OBJECTIVE: To explore the lived experience of people with calcium pyrophosphate deposition (CPPD) disease and the impact of this condition on their daily lives. METHODS: Patients with CPPD and their caregivers were invited to take part in a one-to-one (patient only) or paired (patient and caregiver) semi-structured interview. Interviews covered patients' diagnosis and treatment experiences, and the impact of CPPD on their daily lives. Transcribed interviews were analysed using inductive thematic analysis. RESULTS: 28 patient interviews, six of which included a caregiver, were conducted across five countries. Acute CPP crystal arthritis flares resulted in temporary but profound disability for most patients, disrupting their ability to go about day-to-day activities, and they sought immediate medical attention. CPPD+OA and chronic CPP crystal inflammatory arthritis presented patients with longer term limitations in daily lives. Patients and their caregivers described these disruptions and limitations, which included a reduced ability or inability to complete household and self-care tasks, exercise, socialise, work and drive. They also described how arthritis pain and resulting limitations adversely impacted upon patients' psychological wellbeing. Delays in referral to specialists and diagnostic uncertainty were described by many. Lack of appropriate treatment or access to treatments only upon worsening of symptoms impacted upon the length of time some patients spent in pain and with functional limitations. CONCLUSION: This study is the first to demonstrate the wide-ranging impact of CPPD, and highlights the need for improved diagnosis, physician training, as well as greater emphasis upon finding targeted therapies to specifically treat CPPD.

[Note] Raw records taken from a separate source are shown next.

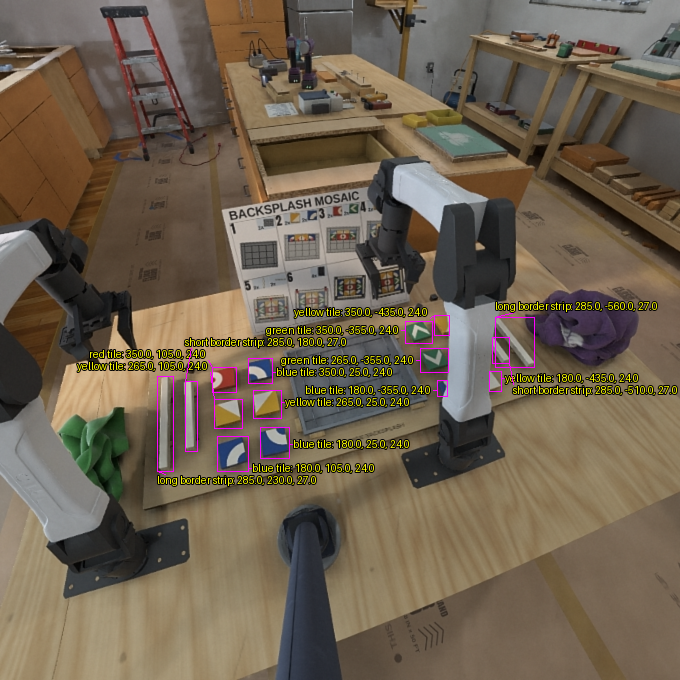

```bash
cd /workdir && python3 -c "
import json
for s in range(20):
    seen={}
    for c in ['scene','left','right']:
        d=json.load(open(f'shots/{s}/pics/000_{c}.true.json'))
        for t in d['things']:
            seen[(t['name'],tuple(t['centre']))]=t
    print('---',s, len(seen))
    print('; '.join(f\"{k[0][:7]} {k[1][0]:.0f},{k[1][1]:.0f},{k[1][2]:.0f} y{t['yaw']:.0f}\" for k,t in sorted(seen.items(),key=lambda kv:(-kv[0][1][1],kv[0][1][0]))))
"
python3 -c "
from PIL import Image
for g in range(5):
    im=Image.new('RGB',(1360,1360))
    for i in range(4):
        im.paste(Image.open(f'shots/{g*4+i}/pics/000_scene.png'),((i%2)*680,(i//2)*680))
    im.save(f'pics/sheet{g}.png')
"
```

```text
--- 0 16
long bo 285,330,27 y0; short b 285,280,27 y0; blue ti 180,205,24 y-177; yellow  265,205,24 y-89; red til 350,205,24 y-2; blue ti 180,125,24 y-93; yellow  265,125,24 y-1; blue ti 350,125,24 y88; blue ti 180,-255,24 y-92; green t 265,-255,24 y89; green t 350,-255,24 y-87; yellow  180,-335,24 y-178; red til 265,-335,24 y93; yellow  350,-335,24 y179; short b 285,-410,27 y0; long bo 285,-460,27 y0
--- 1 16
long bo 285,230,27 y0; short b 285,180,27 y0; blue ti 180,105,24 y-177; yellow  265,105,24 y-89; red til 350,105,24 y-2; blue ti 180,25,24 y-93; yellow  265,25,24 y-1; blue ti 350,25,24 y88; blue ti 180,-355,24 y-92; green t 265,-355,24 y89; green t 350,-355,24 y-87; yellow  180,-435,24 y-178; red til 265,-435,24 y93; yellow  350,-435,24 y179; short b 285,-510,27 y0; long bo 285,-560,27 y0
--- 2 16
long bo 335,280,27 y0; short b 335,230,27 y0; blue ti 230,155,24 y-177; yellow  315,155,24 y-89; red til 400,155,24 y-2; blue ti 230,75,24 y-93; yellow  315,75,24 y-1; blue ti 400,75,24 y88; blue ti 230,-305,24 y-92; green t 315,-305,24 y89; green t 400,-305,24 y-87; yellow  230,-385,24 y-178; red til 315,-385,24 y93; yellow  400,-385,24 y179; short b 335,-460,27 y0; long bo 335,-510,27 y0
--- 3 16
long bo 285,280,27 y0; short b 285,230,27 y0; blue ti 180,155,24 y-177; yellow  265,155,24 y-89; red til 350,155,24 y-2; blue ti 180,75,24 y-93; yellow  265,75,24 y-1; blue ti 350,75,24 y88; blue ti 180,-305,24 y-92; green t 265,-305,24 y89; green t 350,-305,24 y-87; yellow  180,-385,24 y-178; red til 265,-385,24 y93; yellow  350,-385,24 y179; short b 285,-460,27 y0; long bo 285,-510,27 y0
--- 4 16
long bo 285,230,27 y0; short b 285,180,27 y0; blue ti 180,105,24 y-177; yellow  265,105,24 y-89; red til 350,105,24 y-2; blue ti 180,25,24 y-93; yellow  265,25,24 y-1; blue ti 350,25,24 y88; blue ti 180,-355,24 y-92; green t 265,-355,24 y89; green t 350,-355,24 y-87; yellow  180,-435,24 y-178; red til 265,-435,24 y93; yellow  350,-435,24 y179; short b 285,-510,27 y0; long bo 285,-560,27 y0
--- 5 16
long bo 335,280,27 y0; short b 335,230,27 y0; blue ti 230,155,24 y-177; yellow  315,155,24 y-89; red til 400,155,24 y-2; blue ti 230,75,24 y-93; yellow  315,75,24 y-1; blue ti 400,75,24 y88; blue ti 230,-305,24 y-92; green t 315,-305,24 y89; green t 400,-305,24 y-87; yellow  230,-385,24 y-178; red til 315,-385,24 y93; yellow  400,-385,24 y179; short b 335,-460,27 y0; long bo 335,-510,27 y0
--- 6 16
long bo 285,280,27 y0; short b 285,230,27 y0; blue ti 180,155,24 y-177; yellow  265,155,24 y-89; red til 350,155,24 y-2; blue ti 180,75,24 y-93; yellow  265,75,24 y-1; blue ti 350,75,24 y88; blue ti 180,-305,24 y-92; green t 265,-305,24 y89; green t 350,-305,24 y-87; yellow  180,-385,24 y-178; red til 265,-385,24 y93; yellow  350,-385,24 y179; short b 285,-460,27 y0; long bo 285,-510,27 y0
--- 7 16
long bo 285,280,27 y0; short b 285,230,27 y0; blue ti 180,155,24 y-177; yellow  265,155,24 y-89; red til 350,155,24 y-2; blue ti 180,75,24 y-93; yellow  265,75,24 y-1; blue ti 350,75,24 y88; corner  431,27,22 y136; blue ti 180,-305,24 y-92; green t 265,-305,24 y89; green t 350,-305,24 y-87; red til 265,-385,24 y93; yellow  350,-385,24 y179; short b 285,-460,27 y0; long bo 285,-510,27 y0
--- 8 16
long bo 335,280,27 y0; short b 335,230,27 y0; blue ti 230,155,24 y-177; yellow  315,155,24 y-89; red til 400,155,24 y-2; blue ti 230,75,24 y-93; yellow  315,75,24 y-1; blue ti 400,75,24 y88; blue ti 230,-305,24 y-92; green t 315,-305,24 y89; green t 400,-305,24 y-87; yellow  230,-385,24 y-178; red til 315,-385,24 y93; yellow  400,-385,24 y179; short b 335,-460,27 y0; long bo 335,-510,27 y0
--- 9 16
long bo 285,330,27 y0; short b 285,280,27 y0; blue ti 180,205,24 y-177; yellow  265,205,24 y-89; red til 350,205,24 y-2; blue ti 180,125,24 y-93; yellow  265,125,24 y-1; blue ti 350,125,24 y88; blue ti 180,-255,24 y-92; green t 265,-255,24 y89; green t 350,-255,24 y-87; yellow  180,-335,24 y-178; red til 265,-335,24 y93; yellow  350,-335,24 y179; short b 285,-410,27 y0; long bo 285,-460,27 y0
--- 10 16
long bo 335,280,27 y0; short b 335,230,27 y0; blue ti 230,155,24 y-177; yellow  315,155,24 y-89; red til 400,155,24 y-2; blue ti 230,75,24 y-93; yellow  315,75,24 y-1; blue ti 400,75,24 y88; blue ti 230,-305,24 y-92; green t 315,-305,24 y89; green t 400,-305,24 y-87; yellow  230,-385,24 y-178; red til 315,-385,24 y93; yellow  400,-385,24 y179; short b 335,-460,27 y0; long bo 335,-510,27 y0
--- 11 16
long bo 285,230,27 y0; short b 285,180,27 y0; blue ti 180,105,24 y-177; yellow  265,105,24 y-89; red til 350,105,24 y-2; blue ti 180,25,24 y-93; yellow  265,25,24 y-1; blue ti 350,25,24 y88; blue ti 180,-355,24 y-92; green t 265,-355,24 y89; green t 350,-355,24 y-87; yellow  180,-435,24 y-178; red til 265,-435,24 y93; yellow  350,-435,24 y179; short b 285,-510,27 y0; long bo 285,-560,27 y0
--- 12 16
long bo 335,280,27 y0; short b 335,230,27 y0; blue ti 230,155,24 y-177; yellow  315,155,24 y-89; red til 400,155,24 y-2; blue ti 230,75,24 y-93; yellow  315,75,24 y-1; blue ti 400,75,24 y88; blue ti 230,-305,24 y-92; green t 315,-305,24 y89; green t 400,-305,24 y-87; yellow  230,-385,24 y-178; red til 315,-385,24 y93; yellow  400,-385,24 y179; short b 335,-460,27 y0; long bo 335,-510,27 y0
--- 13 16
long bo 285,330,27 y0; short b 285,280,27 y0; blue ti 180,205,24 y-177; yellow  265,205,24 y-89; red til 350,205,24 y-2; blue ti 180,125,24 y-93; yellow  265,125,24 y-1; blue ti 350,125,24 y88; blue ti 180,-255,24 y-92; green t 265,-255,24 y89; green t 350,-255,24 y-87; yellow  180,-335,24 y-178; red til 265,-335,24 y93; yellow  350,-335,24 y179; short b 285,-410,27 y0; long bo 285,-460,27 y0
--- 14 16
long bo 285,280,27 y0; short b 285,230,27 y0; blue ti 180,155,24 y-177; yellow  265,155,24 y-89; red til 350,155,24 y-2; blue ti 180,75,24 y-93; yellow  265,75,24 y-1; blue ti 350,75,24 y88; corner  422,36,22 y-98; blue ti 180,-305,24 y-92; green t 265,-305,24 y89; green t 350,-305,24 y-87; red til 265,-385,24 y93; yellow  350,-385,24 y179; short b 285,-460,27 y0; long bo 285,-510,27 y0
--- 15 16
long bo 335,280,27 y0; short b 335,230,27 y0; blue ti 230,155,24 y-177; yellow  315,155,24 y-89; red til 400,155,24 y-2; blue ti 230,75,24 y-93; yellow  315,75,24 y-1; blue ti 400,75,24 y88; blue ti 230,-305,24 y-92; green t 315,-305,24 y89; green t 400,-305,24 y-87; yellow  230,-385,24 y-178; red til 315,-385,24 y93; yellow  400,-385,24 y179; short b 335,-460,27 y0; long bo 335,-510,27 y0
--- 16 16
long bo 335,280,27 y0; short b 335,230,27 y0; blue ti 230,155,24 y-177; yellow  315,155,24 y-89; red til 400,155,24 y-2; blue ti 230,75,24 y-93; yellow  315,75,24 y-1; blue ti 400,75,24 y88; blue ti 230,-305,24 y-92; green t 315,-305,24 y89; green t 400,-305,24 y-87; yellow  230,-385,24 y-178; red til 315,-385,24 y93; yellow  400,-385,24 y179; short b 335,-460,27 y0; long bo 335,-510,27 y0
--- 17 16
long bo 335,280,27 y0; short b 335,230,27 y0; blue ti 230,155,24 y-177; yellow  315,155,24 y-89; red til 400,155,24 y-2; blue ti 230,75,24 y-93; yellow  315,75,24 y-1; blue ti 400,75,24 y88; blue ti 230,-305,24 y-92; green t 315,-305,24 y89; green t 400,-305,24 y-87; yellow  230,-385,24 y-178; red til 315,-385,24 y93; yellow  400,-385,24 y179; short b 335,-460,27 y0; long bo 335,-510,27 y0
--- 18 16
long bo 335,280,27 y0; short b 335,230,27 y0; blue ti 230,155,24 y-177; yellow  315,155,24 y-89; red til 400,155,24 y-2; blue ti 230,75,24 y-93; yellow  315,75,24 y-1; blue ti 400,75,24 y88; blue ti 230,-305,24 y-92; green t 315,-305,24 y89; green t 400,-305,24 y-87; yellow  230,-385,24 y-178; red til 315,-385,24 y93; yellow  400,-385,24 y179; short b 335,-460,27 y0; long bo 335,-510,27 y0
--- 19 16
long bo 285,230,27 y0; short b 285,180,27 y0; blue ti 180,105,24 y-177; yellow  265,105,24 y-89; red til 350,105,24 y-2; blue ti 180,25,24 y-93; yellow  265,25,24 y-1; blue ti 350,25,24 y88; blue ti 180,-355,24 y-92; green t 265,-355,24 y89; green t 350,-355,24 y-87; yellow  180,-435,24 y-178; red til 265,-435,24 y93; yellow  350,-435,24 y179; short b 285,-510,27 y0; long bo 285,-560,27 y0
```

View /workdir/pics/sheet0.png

Towards development of core domain sets for short term and long term studies of calcium pyrophosphate crystal deposition (CPPD) disease: A framework paper by the OMERACT CPPD working group.

INTRODUCTION: Although calcium pyrophosphate deposition (CPPD) is common, there are no published outcome domains or validated measurement instruments for CPPD studies. In this paper, we describe the framework for development of the Outcome Measures in Rheumatology (OMERACT) CPPD Core Domain Sets. METHODS: The OMERACT CPPD working group performed a scoping literature review and qualitative interview study. Generated outcomes were presented at the 2020 OMERACT CPPD virtual Special Interest Group (SIG) meeting with discussion focused on whether different core domain sets should be developed for different calcium pyrophosphate deposition (CPPD) clinical presentations and how the future CPPD Core Domain Set may overlap with already established osteoarthritis (OA) domains. These discussions informed development of a future work plan for development of the OMERACT CPPD Core Domain Sets. FINDINGS: Domains identified from a scoping review of 112 studies and a qualitative interview study of 36 people (28 patients with CPPD, 7 health care professionals, one stakeholder) were mapped to core areas of OMERACT Filter 2.1. The majority of SIG participants agreed there was need to develop separate core domain sets for "short term" and "long term" studies of CPPD. Although CPPD + OA is common and core domain sets for OA have been established, participants agreed that existing OA core domain sets should not influence the development of OMERACT core domain sets for CPPD. Prioritization exercises (using Delphi methodology) will consider 40 potential domains for short term studies of CPPD and 47 potential domains for long term studies of CPPD. CONCLUSION: Separate OMERACT CPPD Core Domain Sets will be developed for "short term" studies for an individual flare of acute CPP crystal arthritis and for "long term" studies that may include participants with any clinical presentation of CPPD (acute CPP crystal arthritis, chronic CPP crystal inflammatory arthritis, and/or CPPD + OA).